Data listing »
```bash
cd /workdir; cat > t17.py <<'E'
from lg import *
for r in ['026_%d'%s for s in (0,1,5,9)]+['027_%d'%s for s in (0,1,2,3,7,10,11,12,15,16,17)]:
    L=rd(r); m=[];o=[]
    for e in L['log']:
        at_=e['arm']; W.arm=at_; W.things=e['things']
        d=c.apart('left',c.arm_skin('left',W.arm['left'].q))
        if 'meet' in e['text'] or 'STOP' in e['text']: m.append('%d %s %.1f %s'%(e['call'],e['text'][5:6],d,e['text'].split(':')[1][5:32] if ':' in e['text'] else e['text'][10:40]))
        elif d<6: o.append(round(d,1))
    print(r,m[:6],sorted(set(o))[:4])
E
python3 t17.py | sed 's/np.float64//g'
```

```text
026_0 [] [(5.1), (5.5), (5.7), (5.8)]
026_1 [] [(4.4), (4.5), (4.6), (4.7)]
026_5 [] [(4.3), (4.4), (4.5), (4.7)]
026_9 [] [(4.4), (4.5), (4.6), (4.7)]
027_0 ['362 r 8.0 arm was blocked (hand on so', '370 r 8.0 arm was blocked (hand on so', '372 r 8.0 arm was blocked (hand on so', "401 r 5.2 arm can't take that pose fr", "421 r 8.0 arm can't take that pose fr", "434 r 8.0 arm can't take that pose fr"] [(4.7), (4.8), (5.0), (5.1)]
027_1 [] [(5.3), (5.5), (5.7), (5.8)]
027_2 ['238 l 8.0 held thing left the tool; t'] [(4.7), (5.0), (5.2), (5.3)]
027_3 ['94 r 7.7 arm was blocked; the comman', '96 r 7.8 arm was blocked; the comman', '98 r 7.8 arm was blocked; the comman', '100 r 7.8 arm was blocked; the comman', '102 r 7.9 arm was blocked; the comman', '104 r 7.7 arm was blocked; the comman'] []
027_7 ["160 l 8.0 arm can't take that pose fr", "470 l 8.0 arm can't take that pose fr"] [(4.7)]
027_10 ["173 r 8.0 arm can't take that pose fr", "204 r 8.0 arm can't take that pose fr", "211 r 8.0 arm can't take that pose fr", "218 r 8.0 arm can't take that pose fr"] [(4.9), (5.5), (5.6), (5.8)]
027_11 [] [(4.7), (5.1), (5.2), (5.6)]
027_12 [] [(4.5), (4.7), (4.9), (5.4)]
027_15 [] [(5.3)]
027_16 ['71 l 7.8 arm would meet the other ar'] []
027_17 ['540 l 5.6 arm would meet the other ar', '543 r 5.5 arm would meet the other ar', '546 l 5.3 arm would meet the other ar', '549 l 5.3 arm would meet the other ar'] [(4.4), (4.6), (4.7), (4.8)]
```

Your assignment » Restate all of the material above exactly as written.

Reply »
```bash
cd /workdir; cat > t17.py <<'E'
from lg import *
for r in ['026_%d'%s for s in (0,1,5,9)]+['027_%d'%s for s in (0,1,2,3,7,10,11,12,15,16,17)]:
    L=rd(r); m=[];o=[]
    for e in L['log']:
        at_=e['arm']; W.arm=at_; W.things=e['things']
        d=c.apart('left',c.arm_skin('left',W.arm['left'].q))
        if 'meet' in e['text'] or 'STOP' in e['text']: m.append('%d %s %.1f %s'%(e['call'],e['text'][5:6],d,e['text'].split(':')[1][5:32] if ':' in e['text'] else e['text'][10:40]))
        elif d<6: o.append(round(d,1))
    print(r,m[:6],sorted(set(o))[:4])
E
python3 t17.py | sed 's/np.float64//g'
```

```text
026_0 [] [(5.1), (5.5), (5.7), (5.8)]
026_1 [] [(4.4), (4.5), (4.6), (4.7)]
026_5 [] [(4.3), (4.4), (4.5), (4.7)]
026_9 [] [(4.4), (4.5), (4.6), (4.7)]
027_0 ['362 r 8.0 arm was blocked (hand on so', '370 r 8.0 arm was blocked (hand on so', '372 r 8.0 arm was blocked (hand on so', "401 r 5.2 arm can't take that pose fr", "421 r 8.0 arm can't take that pose fr", "434 r 8.0 arm can't take that pose fr"] [(4.7), (4.8), (5.0), (5.1)]
027_1 [] [(5.3), (5.5), (5.7), (5.8)]
027_2 ['238 l 8.0 held thing left the tool; t'] [(4.7), (5.0), (5.2), (5.3)]
027_3 ['94 r 7.7 arm was blocked; the comman', '96 r 7.8 arm was blocked; the comman', '98 r 7.8 arm was blocked; the comman', '100 r 7.8 arm was blocked; the comman', '102 r 7.9 arm was blocked; the comman', '104 r 7.7 arm was blocked; the comman'] []
027_7 ["160 l 8.0 arm can't take that pose fr", "470 l 8.0 arm can't take that pose fr"] [(4.7)]
027_10 ["173 r 8.0 arm can't take that pose fr", "204 r 8.0 arm can't take that pose fr", "211 r 8.0 arm can't take that pose fr", "218 r 8.0 arm can't take that pose fr"] [(4.9), (5.5), (5.6), (5.8)]
027_11 [] [(4.7), (5.1), (5.2), (5.6)]
027_12 [] [(4.5), (4.7), (4.9), (5.4)]
027_15 [] [(5.3)]
027_16 ['71 l 7.8 arm would meet the other ar'] []
027_17 ['540 l 5.6 arm would meet the other ar', '543 r 5.5 arm would meet the other ar', '546 l 5.3 arm would meet the other ar', '549 l 5.3 arm would meet the other ar'] [(4.4), (4.6), (4.7), (4.8)]
```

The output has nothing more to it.